Abagnale, now 50, has served time in French, Swedish and

American prisons. After five years behind bars, he was released

on probation when he agreed to help the FBI and other law

enforcement agencies catch white collar criminals like himself.

On Tuesday, he taught about 60 Southeast Georgia prosecutors,

court officials, police, bankers and retail merchants a few

tricks of his former trade at a two-hour seminar at Waycross

College.

He conducted a similar program yesterday in Jacksonville before

an estimated audience of 600 law enforcement, banking, court and

business officials.

Abagnale said check forgery is the No. 1 white collar crime in

America, followed by embezzlement.

"White collar crime costs every man, woman and child in the

United States at least $500 a year," Abagnale said. "Everyone

pays for it in the form of higher prices and fees."

But residents and retailers can take steps to protect

themselves from check forgers and embezzlers, he said.

"Fraud prevention is the only viable solution, and awareness is

99 percent of fraud protection," he said.
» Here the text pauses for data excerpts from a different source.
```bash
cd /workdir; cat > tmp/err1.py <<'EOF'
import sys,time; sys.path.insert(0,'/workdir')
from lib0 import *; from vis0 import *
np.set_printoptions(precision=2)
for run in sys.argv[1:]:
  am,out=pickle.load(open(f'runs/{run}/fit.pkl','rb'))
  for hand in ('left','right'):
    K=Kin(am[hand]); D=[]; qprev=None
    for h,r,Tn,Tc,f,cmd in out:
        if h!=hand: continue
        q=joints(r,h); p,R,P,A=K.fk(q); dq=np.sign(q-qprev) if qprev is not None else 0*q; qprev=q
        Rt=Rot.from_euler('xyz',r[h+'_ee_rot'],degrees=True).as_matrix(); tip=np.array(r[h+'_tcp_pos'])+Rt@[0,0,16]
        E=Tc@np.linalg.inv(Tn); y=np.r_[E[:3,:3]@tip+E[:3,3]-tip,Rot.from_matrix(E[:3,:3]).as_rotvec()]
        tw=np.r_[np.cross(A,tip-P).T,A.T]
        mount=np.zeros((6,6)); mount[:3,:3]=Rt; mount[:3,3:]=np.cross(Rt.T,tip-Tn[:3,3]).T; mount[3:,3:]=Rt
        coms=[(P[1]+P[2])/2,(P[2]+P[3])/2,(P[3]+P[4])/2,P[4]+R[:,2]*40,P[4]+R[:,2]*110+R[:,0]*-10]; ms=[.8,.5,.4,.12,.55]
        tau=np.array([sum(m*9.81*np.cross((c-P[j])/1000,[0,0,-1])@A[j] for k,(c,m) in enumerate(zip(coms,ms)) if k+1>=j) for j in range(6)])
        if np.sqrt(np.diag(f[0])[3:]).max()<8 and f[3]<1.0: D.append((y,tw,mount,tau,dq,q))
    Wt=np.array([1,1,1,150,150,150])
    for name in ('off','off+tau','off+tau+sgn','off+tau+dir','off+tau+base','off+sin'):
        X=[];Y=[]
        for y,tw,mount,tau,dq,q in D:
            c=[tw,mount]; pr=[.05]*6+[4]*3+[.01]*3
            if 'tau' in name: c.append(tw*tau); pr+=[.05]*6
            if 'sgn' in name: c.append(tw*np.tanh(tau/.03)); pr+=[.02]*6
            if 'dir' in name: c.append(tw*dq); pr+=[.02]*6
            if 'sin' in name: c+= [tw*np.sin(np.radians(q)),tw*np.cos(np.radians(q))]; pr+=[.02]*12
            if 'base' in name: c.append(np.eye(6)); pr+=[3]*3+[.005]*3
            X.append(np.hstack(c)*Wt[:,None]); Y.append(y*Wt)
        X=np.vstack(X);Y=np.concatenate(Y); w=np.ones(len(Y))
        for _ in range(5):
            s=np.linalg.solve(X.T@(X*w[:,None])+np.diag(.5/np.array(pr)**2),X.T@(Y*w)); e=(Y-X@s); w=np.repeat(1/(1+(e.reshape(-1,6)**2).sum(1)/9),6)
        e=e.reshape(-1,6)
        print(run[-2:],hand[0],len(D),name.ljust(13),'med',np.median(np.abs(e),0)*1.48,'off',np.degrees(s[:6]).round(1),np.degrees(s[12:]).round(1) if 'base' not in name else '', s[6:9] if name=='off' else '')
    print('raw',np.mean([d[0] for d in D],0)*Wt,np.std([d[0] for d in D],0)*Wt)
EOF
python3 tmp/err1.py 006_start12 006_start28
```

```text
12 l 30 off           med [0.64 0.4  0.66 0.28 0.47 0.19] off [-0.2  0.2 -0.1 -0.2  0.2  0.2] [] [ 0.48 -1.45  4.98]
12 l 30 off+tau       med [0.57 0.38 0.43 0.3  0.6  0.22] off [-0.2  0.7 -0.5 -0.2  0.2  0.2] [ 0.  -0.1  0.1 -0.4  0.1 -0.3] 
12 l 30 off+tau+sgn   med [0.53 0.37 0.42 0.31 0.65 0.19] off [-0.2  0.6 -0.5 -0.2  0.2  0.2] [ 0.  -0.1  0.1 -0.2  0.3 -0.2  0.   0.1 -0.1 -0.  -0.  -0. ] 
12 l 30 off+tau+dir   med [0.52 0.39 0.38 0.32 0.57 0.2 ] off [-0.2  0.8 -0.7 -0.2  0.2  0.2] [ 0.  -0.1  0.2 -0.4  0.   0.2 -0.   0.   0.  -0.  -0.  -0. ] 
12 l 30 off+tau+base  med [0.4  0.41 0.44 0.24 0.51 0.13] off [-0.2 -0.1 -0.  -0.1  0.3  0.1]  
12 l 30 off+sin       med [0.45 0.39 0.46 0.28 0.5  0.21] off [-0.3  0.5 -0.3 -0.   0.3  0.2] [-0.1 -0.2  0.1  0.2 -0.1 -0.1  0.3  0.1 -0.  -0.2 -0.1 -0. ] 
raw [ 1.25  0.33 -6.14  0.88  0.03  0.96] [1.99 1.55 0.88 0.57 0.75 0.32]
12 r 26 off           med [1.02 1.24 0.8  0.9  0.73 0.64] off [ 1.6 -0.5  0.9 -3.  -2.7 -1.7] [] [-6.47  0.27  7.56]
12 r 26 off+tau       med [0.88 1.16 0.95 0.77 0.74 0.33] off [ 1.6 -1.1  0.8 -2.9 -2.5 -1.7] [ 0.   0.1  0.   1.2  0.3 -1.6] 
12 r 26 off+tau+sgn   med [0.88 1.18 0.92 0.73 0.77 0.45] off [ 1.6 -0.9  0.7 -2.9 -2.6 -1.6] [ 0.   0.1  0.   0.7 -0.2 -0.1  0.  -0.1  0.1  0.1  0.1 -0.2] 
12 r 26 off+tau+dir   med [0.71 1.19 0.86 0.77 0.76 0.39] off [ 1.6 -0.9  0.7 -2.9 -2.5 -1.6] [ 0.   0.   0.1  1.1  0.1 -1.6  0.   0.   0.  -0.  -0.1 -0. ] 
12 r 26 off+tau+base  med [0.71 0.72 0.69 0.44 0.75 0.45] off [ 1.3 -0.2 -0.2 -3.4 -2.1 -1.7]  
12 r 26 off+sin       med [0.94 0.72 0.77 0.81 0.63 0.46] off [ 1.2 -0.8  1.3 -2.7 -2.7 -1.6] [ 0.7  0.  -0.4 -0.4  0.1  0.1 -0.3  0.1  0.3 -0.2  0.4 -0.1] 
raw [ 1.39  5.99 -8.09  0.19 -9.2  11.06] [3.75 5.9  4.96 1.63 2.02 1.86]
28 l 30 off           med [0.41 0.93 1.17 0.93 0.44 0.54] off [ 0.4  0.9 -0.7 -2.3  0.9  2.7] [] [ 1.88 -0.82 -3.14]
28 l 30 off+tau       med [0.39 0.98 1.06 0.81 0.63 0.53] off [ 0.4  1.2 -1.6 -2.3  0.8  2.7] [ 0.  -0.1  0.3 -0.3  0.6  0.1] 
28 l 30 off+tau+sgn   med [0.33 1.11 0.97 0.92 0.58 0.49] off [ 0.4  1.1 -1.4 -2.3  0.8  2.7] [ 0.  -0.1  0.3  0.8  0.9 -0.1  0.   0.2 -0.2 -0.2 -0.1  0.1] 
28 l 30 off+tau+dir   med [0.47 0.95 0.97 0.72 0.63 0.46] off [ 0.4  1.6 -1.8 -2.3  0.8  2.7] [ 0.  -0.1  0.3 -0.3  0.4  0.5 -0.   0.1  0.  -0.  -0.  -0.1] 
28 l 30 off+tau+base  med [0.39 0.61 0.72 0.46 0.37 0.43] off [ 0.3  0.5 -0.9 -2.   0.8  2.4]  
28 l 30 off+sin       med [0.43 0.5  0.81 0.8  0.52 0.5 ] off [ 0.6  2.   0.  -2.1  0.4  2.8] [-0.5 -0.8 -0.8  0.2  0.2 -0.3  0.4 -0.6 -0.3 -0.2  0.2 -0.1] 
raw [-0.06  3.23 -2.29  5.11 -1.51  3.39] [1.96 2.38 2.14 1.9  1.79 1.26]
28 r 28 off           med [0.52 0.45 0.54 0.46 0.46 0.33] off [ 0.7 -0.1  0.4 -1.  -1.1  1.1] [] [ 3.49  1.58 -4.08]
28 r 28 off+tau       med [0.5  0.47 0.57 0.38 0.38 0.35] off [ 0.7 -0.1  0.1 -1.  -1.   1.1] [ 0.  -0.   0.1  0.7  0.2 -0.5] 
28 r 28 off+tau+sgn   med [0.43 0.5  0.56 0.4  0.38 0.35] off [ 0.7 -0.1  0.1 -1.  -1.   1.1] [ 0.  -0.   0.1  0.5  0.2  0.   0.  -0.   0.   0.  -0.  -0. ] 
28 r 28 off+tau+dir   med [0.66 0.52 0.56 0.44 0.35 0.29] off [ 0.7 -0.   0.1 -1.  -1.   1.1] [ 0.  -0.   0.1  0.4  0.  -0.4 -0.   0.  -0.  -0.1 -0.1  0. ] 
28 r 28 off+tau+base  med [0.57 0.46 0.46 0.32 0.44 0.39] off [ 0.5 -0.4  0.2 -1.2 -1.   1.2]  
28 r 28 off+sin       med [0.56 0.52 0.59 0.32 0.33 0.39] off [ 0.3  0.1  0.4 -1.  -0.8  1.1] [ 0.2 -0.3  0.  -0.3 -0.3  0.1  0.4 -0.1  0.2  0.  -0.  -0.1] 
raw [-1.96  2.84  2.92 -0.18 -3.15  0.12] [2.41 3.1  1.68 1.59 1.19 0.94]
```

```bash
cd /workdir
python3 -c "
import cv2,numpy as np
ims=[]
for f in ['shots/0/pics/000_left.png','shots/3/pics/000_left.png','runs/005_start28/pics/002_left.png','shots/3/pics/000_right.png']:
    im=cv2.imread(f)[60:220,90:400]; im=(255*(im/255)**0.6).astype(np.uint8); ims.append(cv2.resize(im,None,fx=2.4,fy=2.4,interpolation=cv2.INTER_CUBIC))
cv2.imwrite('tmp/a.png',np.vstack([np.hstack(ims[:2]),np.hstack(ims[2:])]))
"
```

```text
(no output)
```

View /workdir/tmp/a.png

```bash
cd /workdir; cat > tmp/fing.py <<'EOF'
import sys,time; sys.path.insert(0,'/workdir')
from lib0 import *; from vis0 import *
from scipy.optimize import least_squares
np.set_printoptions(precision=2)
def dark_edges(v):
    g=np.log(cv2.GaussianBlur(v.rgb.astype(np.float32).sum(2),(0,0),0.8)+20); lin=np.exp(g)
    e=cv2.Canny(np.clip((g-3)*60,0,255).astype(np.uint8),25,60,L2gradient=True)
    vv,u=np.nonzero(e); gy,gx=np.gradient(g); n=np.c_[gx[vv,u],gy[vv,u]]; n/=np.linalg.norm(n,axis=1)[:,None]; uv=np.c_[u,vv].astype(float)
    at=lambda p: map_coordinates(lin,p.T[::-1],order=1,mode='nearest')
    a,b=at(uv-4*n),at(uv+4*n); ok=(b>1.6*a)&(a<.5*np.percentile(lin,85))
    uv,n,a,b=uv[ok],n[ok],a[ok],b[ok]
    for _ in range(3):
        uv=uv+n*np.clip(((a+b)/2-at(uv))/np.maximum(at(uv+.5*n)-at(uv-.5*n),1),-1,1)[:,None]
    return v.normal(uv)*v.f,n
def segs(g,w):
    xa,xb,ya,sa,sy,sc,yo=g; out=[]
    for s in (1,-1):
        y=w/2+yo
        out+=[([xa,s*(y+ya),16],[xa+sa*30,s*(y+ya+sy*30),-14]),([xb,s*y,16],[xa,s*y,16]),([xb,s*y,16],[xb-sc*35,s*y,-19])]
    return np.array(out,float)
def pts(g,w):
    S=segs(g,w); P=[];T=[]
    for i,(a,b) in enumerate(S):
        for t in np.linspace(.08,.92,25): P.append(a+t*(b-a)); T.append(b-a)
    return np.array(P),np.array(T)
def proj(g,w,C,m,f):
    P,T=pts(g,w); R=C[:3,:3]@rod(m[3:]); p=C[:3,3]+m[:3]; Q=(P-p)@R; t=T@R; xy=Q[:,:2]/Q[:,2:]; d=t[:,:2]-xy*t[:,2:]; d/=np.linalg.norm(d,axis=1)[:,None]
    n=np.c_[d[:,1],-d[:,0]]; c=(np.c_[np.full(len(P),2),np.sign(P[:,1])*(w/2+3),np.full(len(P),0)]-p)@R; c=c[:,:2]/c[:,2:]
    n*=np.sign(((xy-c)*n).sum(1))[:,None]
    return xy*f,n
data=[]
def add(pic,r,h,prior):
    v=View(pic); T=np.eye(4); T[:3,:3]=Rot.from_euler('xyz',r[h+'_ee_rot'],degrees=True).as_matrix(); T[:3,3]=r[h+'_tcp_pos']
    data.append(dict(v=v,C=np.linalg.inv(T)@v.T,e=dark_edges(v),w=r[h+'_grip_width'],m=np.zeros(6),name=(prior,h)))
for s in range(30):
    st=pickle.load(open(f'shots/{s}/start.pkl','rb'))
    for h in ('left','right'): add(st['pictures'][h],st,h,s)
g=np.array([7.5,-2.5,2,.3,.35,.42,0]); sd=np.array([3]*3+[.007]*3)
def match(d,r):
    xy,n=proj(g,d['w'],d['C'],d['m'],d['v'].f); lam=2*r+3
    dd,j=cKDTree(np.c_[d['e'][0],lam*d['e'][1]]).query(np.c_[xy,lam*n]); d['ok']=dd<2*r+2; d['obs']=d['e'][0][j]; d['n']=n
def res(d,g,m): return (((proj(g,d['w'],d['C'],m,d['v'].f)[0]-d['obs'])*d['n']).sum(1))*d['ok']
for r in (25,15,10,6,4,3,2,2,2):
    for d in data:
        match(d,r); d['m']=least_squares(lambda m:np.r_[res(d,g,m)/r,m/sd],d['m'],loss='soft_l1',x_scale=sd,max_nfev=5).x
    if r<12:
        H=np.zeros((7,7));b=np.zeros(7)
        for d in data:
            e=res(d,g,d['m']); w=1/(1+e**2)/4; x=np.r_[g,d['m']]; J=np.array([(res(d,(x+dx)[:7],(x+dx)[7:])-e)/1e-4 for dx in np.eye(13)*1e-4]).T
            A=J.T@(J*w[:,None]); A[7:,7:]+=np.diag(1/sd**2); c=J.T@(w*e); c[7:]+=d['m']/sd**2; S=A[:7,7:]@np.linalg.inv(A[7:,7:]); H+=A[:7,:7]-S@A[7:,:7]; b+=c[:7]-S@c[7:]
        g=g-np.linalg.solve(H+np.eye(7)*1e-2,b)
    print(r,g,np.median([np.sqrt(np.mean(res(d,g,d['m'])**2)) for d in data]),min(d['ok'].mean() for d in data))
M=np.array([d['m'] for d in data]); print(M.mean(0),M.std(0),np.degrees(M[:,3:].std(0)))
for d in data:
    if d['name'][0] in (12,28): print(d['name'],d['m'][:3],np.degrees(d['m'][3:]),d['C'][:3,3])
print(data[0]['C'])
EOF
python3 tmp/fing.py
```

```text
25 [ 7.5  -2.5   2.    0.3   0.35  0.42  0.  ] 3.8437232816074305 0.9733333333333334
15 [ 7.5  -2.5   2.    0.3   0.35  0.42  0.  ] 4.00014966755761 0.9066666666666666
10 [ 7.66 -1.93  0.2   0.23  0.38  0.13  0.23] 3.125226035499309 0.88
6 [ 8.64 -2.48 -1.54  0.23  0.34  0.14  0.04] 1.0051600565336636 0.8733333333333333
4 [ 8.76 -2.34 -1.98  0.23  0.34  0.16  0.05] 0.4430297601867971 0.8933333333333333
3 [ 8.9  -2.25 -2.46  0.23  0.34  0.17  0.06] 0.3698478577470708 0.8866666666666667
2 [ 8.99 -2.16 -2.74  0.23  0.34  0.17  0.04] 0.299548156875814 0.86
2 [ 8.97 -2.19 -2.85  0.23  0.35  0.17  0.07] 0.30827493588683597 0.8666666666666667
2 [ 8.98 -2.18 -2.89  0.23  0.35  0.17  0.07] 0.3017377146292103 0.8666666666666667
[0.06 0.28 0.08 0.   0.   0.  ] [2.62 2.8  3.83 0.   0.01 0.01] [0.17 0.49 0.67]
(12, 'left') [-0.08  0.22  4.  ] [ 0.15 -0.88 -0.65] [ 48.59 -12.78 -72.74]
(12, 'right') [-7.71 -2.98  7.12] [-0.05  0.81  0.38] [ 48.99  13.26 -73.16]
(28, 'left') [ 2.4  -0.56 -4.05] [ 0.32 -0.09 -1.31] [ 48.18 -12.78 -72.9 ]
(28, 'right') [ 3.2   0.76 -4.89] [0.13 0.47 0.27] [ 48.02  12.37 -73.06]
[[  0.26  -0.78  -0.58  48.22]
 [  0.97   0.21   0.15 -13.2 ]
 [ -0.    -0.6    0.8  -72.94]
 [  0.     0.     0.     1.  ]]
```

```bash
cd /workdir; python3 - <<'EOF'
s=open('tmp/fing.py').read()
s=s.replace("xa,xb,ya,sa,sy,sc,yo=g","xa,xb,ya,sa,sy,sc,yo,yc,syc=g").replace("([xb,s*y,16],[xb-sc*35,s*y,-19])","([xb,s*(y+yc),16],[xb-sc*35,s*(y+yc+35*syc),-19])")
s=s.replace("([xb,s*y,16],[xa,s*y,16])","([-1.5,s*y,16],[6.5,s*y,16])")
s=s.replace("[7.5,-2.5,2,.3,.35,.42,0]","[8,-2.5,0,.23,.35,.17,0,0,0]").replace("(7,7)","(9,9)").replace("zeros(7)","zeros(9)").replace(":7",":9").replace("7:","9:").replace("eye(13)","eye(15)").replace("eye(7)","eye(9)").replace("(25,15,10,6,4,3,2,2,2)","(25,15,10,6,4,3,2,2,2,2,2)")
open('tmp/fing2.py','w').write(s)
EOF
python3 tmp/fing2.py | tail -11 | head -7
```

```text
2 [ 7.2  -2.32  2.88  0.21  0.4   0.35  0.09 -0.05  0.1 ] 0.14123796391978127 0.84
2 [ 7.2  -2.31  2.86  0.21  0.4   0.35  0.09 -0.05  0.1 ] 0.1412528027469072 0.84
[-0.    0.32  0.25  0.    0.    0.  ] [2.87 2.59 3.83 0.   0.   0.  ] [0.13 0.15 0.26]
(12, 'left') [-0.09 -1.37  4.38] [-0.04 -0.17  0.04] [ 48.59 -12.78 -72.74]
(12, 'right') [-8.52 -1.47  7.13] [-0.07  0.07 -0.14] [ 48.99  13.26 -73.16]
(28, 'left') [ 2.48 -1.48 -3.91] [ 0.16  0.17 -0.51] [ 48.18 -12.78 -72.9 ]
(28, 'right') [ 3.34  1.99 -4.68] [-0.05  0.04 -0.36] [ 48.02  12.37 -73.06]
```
"One of the easiest ways to get one of your personal checks is

steal it at bill paying time and take it out of your mailbox

when you put it out to be collected by the letter carrier,"

Abagnale said.

That kind of theft can be prevented, he said, by mailing bills

directly at the post office.

Another forger favorite: Offering to do yard work for a bargain

rate but not so cheap that the homeowner can pay cash. The

amount will be high enough so the homeowner has to pay by check,

Abagnale said.

Once the thief has the check, he can alter it to a higher

amount, and use the personal information printed on the check to

order new checks and have them sent to his address. …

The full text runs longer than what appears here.